In 1965, I began to have flying dreams that were happy and fun. I would feel my body being paralyzed and then lift up and start to fly through a horizontal dark tunnel. The dream would just shift and I would be flying outside–sometimes to other countries with mountains and sometimes in my own backyard. I would do somersaults with sheer delight. I would wake and tell everyone about my adventures! I would fly maybe once or sometimes twice per week. The experiences were always happy and pleasant. I would be excited to go to sleep so I could fly.
In 1967, the tunnel journey shifted to a faster pace. My stomach would drop as if on a carnival ride. They started to make me feel somewhat uneasy while going too fast. I still flew once or twice per week. The scenery was beautiful with rich green grass and high mountain tops.
It was 1970 and my older brother died a violent death. I was not close to him. On the same night as the burial and thereafter, my flying dreams would happen multiple times nightly. They shifted from fun to pure torture as if overnight. I would go through a tunnel in great bodily pain and so fast that I would feel sick to my stomach. I would bounce off the dark tunnel walls and dead hands would twist and grab at me. The pain would worsen–like no pain I could ever explain. It did not feel earthly. My whole body felt as though it was on fire, being tortured from the inside out. As I would leave the tunnel to fly out I was in pure hell. Distorted faces and figures attacked me both physically and sexually. Witches would ravage my body, twisting my limbs and putting their hands in my mouth. They would laugh in a mean voice and sexually torture me. I would bite down on their fingers and hear their bones crunch in my mouth. I would try to fight them off. I was in so much pain. I could not stop them. I screamed over and over, stop…stop…stop. I begged them to stop, but more would come. Their faces were disfigured and they were pure evil. I knew I was in hell. The pain was so great. I surrendered and let them do whatever they wanted. I just learned to take it rather than fight them off. I would awaken so petrified then go back to sleep and it all would start again and again. I refused to sleep so my mother brought me to a child psychologist. They said it was trauma due to my brother’s death, and violence at the funeral parlor between families.
From 1971 on, torture dreams continued year after year, sometimes weekly and sometimes monthly. In this one particular dream I was again flying violently and painfully through a dark tunnel of attack. This time there was a light at the end. I flew out toward the light and found myself in complete illumination. It was warm and loving. I was engulfed in a glitter of warm light, not like a sun or anything earthly but an all-encompassing love. I didn’t see anyone. I felt as though I was home and safe for the first time in my life. I was in ecstasy without pain, sadness, or fear. I was greeted telepathically by a very large and loving presence. This presence took me somewhere to sit down comfortably, and talked to me at great length. I was amazed at what I heard. There was no real time reference but it almost felt like years of conversation in some sort of odd way. After the light was finished telling me what I needed to know, I was told to go back.
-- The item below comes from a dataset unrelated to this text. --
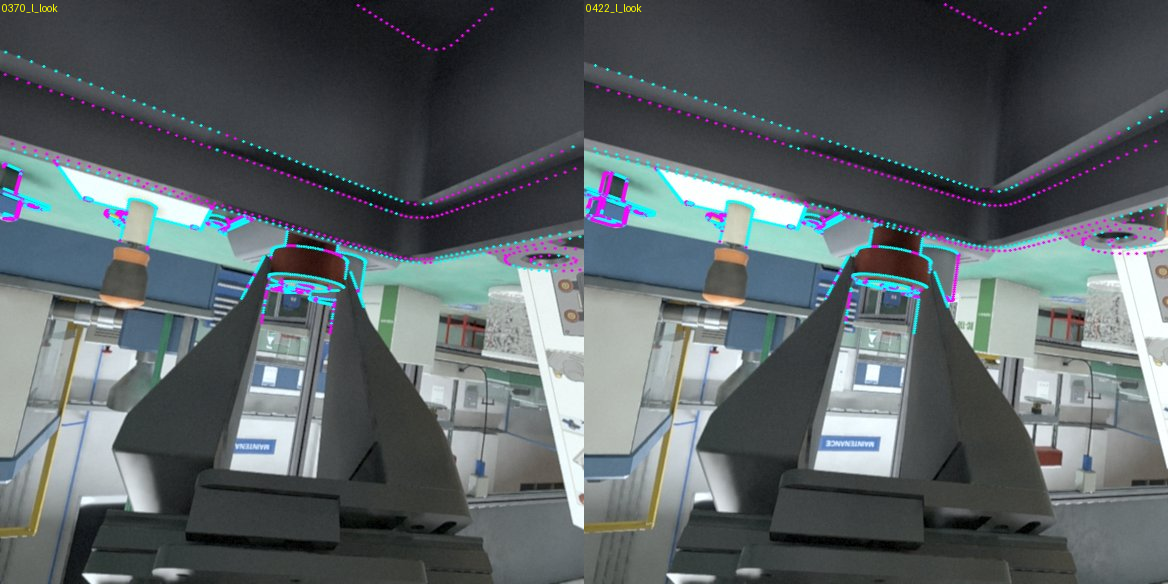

I did not want to go but it made me. I do not remember how I got back or if I had to go through the tunnel. I woke up and felt so magical and safe and loved. I was in awe of the experience but told no one. I tried to remember what the light told me but could only remember one word, knowledge.
At the age of 12 all I could associate with that was that God wanted me to go to college and I was very disappointed in that message as I hated school! Nonetheless, it was that dream that has saved my life. I tried to go back to that dream state but was never able to. When the torture dreams came back, I learned to call on God and awaken instantly. In the end, I remembered the feeling of safety and love and know somehow I am protected.
I found that drugs and alcohol stopped my flying dreams in about 1974. However once sober again in 1983 they returned to haunt me. My flying dreams are sporadic to this day. They have never gone back to the fun and delight of early childhood, and the magic moment of talking with and feeling the light of God. I continue to be tortured and saved by God through my nightly terrors to this day. They leave me exhausted and depressed and it takes days to recover. I feel such an overwhelming sadness. I awake ugly, old looking, and ashamed of myself. I remember in detail the crunching of human fingers in my mouth. I wonder why I am being tortured this way. What did I do? I am writing this today as I had another flying dream just last night. In this dream I was flying and weeping as I saw some sort of sun peeking through the dark clouds, and I was sure it was over. But, I was only being teased. Soon I was being tortured again; it was just a cruel joke. I usually feel fear the next day and do not return to normal until the second day. I do not want to talk to anyone. I am scared and alone, but pretend all is well as I go about my daily business.